禁忌に対抗するには禁忌に手を染めるしかなく、しかしてプロが決死の覚悟で禁忌に手を染めた頃には、素人さんはまるで別の方角に飛び去っている。これが「素人は怖い」と言わしめる、最大の理由だ。
今回のケースで言えば、エミルの絶縁状はその典型だ。
私が知る範囲で言えば、エミルはゴミ以下の穀潰しだ。あの手の、出自以外に自己の責任を転嫁できるものを何一つ持たないこじらせたクソ野郎どもが何を考えているかなど考えるだけ無駄だし、どうしても何を考えているか推測しなくてはならないのであれば「途方もなく非常識で愚鈍で卑劣で夢想的で無意味だが本人だけは世界の真理かつ正義だと信じていること」以外に答えはない。世の中にはそういう、常識とか良識とか理性とかが通じない狂人も、結構な数がいるのだ。

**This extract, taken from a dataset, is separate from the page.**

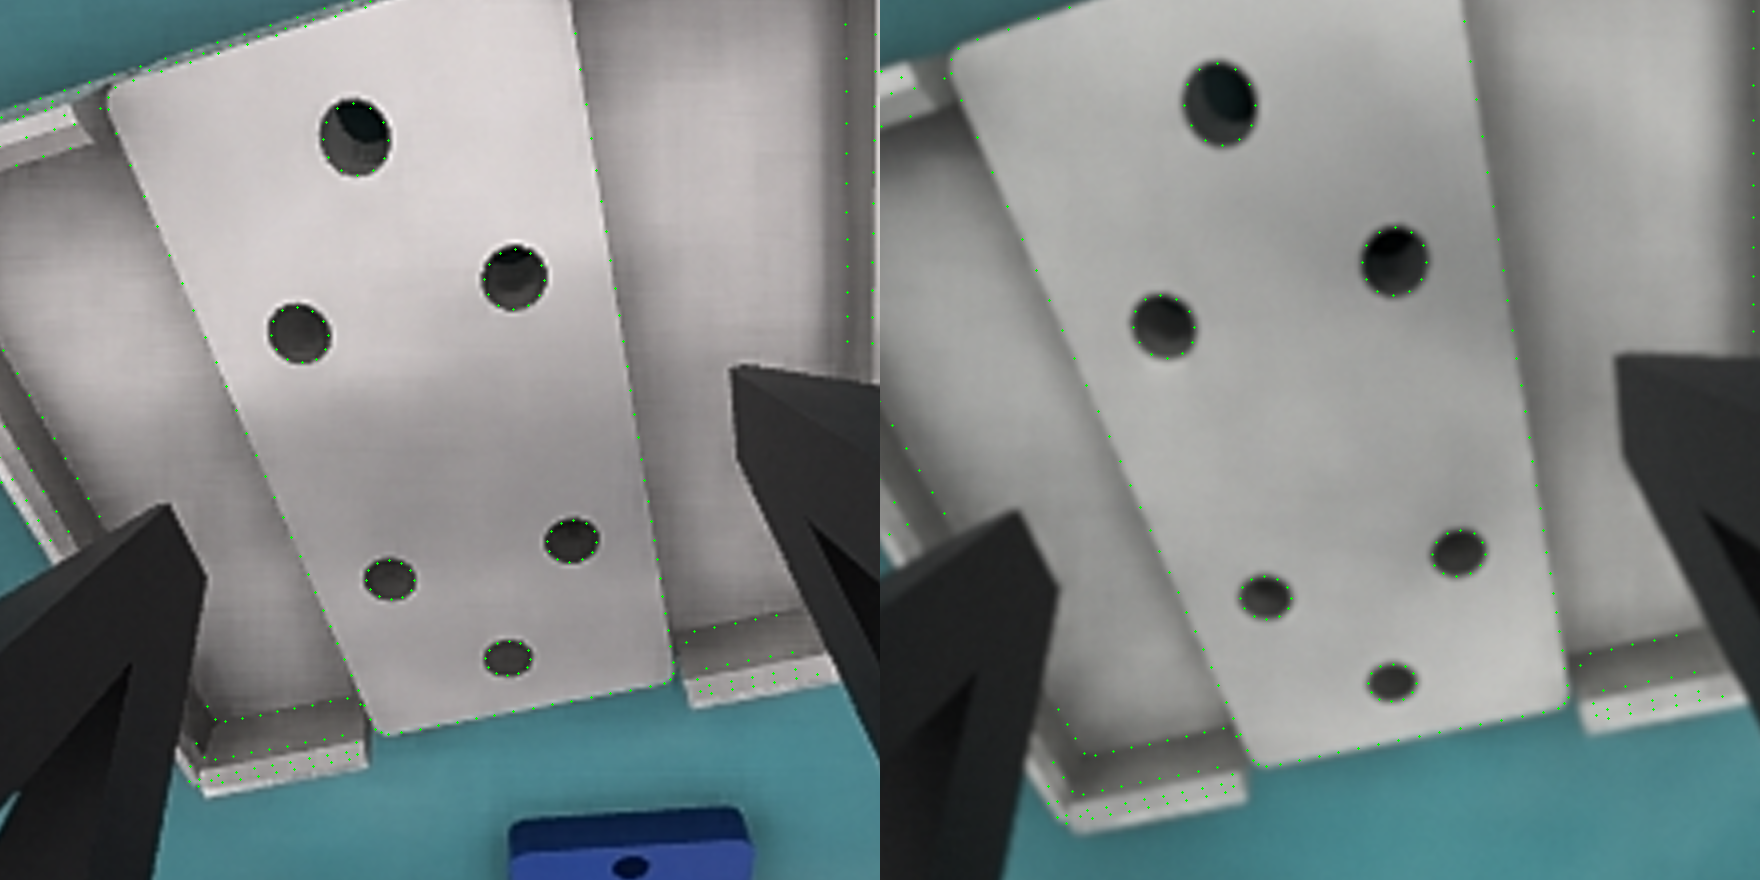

だから素人を相手にするとき、プロはその一挙一動にいちいち反応してはならない。それこそが、プロがいわゆるジャイアントキリングを自ら呼び込んでしまう、最大の原因だ。我らスヴェンツ傭兵が正式な軍議の席でもしばしば「知ったことか」と発言するのは、我らの祖先が屈辱的なジャイアントキリングをされたときの様々な経験を受け継げばこそなのだ。
とはいえ、ハルナ・シャレットにライザンドラ・オルセンという当代屈指の才媛――というか天才――2人が頭を悩ます会議の場で、その2人が悩む議題に対して「そんなの知ったことかですよ」などと言い出す度胸は、私にはない。そんな度胸がある人がいたら会ってみたい。そんな英雄にこそ、私の生涯の剣は捧げられるだろうから。
かくして私はしきりに脇だの頬だのを突いてくるザリナ隊長を無視しながら、世界の頂点で討論する2人を実に気まずい思いで見守ることしかできなかった――このぶんだと、ザリナ隊長じきじきに執行される今夜の「個人的なおしおき」は、さぞかし長く濃密なものになるだろうなという、下世話な想像をしながら。